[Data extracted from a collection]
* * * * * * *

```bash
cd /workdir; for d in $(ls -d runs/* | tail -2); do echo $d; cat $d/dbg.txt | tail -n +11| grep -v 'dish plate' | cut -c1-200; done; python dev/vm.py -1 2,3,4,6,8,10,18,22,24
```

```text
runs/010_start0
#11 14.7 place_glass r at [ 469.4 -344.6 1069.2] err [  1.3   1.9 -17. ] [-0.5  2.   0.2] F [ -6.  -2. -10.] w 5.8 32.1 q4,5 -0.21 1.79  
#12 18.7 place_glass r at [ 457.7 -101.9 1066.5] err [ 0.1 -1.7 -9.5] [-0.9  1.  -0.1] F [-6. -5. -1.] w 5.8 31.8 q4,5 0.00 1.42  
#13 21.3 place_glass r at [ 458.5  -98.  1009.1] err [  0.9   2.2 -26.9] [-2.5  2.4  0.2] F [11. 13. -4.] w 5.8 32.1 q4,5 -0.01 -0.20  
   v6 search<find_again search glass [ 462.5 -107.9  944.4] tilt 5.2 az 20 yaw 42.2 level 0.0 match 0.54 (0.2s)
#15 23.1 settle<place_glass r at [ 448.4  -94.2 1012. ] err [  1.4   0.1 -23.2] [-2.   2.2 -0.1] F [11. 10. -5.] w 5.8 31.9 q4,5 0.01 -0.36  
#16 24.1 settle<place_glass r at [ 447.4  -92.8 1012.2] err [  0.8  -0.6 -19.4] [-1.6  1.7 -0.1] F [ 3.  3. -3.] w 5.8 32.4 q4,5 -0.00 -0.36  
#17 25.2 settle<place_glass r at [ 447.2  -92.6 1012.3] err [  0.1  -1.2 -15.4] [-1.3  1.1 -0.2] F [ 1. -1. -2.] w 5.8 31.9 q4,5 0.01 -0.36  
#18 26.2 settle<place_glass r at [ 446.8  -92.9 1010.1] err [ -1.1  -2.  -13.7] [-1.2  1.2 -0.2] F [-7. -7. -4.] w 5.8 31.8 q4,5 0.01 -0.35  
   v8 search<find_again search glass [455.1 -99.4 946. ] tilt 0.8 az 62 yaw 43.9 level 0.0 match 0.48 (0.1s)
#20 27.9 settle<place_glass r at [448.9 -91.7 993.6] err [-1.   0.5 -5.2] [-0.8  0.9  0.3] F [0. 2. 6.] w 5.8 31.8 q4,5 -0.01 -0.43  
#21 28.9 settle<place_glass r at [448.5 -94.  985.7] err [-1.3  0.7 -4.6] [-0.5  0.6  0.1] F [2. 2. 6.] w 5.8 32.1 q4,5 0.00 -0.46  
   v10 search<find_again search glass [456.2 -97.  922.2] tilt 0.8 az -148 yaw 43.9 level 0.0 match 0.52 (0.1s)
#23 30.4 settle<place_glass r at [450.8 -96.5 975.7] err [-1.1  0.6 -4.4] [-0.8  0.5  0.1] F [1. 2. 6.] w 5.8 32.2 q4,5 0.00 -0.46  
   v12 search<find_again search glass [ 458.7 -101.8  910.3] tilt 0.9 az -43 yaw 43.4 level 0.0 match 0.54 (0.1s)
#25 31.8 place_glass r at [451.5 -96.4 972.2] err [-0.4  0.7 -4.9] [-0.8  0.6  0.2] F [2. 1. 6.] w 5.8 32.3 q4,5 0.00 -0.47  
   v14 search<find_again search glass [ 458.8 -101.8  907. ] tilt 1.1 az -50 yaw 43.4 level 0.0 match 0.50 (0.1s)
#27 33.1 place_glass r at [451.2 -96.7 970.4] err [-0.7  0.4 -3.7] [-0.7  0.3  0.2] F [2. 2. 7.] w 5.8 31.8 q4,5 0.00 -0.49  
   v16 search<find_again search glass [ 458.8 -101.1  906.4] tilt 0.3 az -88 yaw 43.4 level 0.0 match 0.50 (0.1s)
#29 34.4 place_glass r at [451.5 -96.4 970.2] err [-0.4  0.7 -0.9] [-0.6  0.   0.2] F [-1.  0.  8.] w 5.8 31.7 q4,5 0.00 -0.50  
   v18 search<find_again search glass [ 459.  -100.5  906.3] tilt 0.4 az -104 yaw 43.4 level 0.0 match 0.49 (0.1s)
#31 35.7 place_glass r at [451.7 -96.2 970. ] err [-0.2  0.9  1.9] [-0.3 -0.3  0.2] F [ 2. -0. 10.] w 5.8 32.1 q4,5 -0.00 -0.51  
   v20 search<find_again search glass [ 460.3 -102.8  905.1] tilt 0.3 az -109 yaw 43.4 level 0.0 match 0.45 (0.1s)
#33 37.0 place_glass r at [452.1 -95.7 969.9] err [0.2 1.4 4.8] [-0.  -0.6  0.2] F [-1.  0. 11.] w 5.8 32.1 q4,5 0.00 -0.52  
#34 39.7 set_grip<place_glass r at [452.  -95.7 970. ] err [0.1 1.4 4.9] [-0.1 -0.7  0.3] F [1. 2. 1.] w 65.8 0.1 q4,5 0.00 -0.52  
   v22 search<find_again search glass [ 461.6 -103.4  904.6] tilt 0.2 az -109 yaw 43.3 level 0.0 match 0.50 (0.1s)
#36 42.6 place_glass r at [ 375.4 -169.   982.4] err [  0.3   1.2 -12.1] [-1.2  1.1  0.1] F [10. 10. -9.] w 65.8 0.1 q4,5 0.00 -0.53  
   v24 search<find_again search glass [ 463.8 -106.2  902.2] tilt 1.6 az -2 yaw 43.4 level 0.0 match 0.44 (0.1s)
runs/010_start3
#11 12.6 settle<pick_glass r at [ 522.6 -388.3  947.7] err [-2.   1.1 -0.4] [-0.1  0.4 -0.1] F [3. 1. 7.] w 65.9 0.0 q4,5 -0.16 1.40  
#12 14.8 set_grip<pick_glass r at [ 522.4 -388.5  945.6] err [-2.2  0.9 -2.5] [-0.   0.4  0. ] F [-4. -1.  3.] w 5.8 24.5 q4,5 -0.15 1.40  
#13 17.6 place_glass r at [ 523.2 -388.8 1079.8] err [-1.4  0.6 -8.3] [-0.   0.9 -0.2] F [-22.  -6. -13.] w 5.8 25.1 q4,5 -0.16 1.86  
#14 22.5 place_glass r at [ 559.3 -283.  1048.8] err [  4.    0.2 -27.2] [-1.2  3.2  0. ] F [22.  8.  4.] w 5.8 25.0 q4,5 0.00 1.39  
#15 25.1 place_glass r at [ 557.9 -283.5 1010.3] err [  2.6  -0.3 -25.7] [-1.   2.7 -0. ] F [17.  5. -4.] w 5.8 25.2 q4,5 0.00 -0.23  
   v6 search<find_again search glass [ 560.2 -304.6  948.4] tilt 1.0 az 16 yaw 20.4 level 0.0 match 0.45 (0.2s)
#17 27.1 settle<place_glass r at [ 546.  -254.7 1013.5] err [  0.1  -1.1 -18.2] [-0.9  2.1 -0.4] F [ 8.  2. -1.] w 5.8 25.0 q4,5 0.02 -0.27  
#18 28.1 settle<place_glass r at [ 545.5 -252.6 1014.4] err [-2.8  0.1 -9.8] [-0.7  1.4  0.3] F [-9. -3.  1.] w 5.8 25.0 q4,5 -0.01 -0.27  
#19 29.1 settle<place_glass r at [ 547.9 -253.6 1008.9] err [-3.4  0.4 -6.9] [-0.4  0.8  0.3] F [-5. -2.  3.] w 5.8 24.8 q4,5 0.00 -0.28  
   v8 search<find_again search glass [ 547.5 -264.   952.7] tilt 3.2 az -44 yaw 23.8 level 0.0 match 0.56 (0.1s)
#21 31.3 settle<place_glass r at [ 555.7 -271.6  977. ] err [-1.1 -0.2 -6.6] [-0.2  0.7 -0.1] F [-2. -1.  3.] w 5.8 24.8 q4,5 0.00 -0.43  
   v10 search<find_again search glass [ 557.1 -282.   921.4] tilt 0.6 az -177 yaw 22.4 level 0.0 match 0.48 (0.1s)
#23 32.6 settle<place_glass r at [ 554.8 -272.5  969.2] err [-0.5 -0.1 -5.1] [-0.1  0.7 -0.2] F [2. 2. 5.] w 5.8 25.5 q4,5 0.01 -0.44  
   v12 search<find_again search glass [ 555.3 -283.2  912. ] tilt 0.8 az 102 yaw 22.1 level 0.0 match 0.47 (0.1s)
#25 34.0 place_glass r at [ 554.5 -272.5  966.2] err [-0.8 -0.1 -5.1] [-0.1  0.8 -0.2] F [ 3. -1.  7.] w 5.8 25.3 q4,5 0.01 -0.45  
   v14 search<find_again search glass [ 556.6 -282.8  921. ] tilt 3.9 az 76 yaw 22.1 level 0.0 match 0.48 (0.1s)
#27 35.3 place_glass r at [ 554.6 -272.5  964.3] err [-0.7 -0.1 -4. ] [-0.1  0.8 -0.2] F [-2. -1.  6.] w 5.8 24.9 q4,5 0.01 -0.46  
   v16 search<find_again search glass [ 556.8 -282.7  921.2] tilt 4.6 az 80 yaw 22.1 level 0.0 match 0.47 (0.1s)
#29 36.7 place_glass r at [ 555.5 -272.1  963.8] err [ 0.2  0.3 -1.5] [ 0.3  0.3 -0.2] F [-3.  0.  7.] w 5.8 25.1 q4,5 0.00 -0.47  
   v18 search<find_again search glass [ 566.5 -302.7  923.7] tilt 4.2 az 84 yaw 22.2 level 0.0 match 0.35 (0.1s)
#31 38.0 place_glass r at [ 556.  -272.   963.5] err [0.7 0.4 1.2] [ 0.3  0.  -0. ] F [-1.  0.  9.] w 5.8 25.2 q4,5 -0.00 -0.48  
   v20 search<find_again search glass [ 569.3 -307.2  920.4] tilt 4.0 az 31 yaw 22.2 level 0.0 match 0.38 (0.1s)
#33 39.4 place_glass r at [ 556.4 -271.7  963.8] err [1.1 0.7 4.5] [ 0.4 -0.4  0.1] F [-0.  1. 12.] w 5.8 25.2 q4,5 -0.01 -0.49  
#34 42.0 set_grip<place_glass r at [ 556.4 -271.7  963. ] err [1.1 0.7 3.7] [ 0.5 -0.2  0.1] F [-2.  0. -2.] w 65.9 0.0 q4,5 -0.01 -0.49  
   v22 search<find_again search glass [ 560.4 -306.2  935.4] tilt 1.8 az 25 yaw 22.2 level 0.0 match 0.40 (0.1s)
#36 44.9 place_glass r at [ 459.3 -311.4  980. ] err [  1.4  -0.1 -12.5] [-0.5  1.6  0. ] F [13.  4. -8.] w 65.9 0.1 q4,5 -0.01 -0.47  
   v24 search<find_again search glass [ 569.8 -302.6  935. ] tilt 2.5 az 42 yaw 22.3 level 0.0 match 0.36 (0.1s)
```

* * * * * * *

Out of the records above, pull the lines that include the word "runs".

cd /workdir; for d in $(ls -d runs/* | tail -2); do echo $d; cat $d/dbg.txt | tail -n +11| grep -v 'dish plate' | cut -c1-200; done; python dev/vm.py -1 2,3,4,6,8,10,18,22,24
runs/010_start0
runs/010_start3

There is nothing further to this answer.